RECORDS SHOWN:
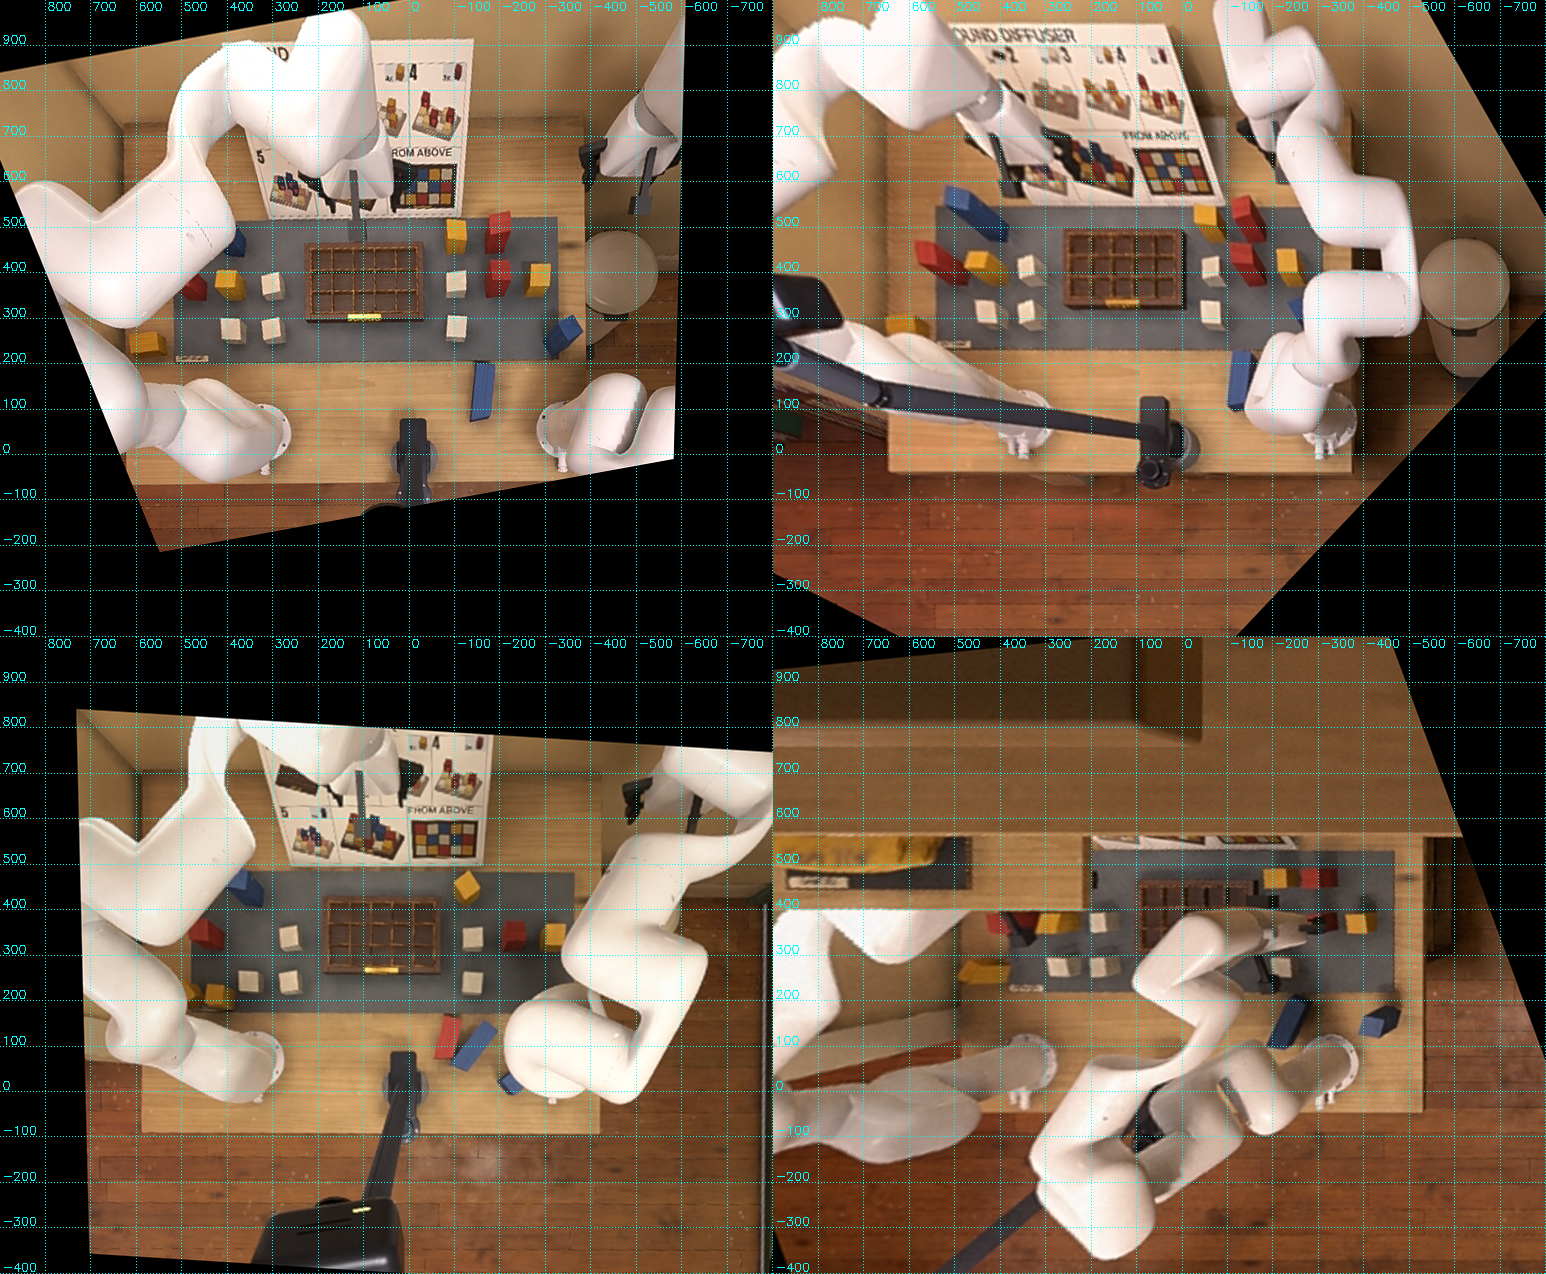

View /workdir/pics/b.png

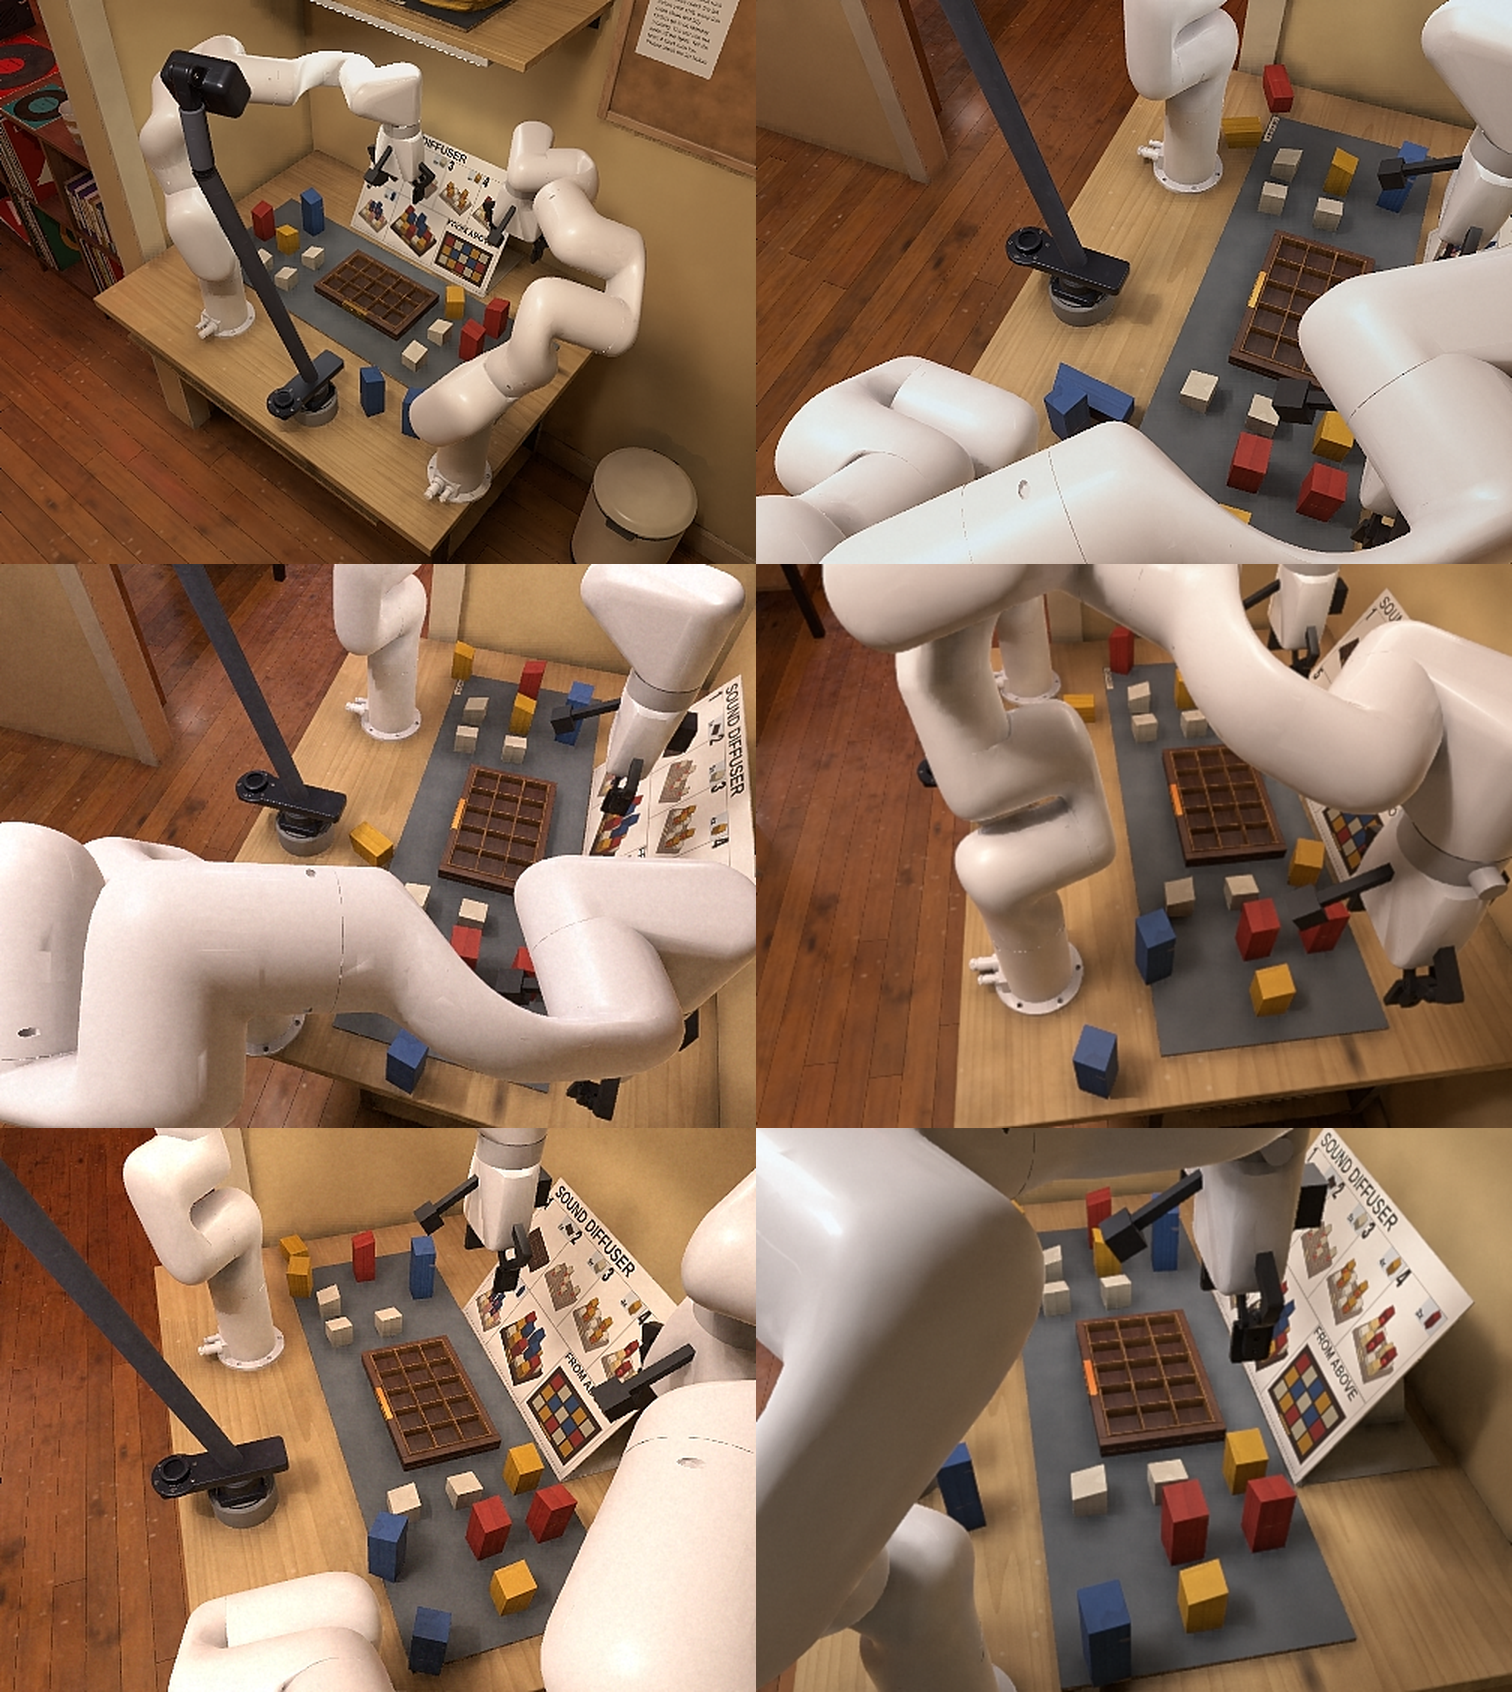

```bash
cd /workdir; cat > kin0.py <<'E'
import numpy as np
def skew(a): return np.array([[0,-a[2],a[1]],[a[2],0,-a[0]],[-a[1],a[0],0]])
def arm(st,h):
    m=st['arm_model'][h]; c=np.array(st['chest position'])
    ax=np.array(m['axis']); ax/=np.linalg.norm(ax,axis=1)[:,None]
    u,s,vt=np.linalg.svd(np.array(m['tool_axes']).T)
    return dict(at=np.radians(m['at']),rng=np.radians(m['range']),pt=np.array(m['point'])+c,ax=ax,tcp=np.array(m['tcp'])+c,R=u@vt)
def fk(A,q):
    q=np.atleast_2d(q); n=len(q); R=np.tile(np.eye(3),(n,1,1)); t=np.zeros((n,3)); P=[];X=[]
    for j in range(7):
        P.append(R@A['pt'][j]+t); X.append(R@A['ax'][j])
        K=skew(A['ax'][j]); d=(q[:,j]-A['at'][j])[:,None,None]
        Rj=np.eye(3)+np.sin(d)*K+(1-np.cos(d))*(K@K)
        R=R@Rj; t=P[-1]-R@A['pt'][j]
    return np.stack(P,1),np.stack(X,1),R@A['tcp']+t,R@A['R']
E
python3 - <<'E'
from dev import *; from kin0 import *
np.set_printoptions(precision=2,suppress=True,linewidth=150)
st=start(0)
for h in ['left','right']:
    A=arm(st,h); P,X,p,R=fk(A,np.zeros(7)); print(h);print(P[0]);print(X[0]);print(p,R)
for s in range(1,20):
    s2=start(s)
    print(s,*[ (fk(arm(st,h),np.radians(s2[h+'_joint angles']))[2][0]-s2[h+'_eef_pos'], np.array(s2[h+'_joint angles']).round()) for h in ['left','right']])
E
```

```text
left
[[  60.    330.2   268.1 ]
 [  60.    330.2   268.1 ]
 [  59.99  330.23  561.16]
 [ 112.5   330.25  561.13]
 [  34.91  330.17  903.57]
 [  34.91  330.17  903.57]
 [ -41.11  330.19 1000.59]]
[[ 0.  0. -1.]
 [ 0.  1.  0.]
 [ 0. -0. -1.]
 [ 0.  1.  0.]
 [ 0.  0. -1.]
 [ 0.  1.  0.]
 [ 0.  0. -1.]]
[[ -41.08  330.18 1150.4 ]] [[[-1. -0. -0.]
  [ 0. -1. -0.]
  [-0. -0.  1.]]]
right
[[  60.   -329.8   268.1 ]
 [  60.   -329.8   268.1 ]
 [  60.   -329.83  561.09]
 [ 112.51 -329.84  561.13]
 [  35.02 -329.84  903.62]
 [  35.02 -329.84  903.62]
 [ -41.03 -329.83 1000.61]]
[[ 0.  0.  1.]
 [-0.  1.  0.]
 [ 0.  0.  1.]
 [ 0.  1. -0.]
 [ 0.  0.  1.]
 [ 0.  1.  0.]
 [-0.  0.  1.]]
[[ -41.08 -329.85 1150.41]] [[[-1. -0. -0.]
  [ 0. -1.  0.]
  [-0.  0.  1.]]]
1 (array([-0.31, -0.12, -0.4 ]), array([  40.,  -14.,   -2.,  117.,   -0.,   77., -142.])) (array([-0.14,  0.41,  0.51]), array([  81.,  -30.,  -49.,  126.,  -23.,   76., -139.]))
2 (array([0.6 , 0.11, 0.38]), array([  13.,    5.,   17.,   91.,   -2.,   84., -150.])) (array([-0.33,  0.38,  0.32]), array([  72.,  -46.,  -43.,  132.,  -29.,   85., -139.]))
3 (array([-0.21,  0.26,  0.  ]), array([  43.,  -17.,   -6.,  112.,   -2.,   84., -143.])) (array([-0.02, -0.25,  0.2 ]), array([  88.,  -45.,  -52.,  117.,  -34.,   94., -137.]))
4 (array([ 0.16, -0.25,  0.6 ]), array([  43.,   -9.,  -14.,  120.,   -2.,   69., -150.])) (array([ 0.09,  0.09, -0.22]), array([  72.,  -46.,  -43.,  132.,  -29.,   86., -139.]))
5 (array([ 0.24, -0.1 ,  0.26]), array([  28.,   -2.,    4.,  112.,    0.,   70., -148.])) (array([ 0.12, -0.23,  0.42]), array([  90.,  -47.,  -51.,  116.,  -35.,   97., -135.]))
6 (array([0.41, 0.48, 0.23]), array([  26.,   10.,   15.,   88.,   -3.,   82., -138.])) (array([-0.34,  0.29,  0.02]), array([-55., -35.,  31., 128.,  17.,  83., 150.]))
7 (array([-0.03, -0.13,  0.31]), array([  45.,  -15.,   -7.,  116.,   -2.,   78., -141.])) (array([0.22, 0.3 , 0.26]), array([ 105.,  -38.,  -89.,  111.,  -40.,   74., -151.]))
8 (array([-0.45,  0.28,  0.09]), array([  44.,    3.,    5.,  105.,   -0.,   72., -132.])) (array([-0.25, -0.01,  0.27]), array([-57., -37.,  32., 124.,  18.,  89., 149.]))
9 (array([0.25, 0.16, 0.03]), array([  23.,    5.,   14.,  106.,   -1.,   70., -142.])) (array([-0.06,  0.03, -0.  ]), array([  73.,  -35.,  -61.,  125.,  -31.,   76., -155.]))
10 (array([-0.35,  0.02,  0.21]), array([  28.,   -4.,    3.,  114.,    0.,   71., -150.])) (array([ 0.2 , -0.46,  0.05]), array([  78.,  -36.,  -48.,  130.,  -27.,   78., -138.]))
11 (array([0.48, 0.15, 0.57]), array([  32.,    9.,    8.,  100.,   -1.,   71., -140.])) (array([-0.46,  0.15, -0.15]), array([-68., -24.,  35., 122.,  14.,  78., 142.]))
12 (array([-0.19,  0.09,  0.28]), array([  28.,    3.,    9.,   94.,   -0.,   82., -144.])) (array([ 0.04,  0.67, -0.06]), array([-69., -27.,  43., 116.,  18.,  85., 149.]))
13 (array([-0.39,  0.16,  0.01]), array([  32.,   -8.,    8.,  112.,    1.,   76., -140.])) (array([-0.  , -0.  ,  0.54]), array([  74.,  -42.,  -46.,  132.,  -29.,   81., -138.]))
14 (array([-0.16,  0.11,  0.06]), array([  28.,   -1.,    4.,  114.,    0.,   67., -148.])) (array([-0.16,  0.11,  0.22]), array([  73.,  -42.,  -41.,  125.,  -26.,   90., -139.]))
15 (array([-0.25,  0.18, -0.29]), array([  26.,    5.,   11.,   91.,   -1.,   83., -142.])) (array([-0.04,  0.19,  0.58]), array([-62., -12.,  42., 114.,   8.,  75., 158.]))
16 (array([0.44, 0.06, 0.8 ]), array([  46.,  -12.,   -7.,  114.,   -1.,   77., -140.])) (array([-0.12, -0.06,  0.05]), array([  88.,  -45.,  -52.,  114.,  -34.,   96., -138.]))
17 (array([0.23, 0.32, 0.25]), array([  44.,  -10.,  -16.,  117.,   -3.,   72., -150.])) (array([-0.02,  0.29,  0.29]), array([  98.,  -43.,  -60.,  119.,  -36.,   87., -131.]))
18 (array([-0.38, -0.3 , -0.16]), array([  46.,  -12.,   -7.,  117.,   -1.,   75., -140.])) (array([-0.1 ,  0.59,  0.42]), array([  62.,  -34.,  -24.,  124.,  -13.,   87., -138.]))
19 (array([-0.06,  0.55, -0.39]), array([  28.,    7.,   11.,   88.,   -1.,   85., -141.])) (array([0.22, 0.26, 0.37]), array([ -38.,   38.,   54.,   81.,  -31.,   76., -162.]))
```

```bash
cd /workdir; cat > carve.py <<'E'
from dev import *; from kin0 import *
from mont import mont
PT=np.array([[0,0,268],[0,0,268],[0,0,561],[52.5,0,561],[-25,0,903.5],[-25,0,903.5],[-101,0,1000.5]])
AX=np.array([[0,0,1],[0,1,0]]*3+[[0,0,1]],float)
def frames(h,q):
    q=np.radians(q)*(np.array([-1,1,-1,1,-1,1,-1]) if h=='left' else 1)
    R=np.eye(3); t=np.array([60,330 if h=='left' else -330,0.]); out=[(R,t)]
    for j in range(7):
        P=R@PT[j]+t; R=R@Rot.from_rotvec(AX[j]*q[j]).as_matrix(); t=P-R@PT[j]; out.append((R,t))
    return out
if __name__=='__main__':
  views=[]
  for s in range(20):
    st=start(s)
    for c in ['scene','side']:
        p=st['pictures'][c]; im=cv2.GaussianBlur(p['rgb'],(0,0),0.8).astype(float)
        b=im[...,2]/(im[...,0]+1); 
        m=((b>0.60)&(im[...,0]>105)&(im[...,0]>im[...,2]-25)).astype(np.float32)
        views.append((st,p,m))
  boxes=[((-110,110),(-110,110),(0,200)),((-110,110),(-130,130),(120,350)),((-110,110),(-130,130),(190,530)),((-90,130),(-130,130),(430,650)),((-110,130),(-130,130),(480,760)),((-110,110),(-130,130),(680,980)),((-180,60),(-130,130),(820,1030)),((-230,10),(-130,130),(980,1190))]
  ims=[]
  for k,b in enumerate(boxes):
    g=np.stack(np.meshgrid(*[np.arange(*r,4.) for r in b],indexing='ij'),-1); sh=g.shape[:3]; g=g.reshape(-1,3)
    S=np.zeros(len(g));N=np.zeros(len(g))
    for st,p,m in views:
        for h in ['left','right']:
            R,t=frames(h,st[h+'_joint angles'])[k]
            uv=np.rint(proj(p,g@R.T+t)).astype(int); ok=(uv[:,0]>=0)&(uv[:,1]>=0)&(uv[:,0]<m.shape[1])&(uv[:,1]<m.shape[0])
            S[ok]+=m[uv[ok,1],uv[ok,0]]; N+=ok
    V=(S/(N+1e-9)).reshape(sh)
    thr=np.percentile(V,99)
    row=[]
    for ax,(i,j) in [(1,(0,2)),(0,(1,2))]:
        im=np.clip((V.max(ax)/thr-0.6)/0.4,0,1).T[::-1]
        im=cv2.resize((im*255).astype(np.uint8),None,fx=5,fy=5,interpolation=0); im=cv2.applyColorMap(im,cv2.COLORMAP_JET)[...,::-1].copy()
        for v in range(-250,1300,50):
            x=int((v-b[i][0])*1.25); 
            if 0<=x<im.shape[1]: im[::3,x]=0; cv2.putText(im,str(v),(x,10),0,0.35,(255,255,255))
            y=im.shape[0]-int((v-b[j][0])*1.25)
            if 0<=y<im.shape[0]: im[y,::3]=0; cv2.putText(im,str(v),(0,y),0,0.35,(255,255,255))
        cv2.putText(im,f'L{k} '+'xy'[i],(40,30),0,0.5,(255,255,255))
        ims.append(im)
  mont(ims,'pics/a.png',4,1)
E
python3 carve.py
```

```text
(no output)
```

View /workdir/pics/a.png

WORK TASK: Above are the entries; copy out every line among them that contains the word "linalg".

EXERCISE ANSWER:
    ax=np.array(m['axis']); ax/=np.linalg.norm(ax,axis=1)[:,None]
    u,s,vt=np.linalg.svd(np.array(m['tool_axes']).T)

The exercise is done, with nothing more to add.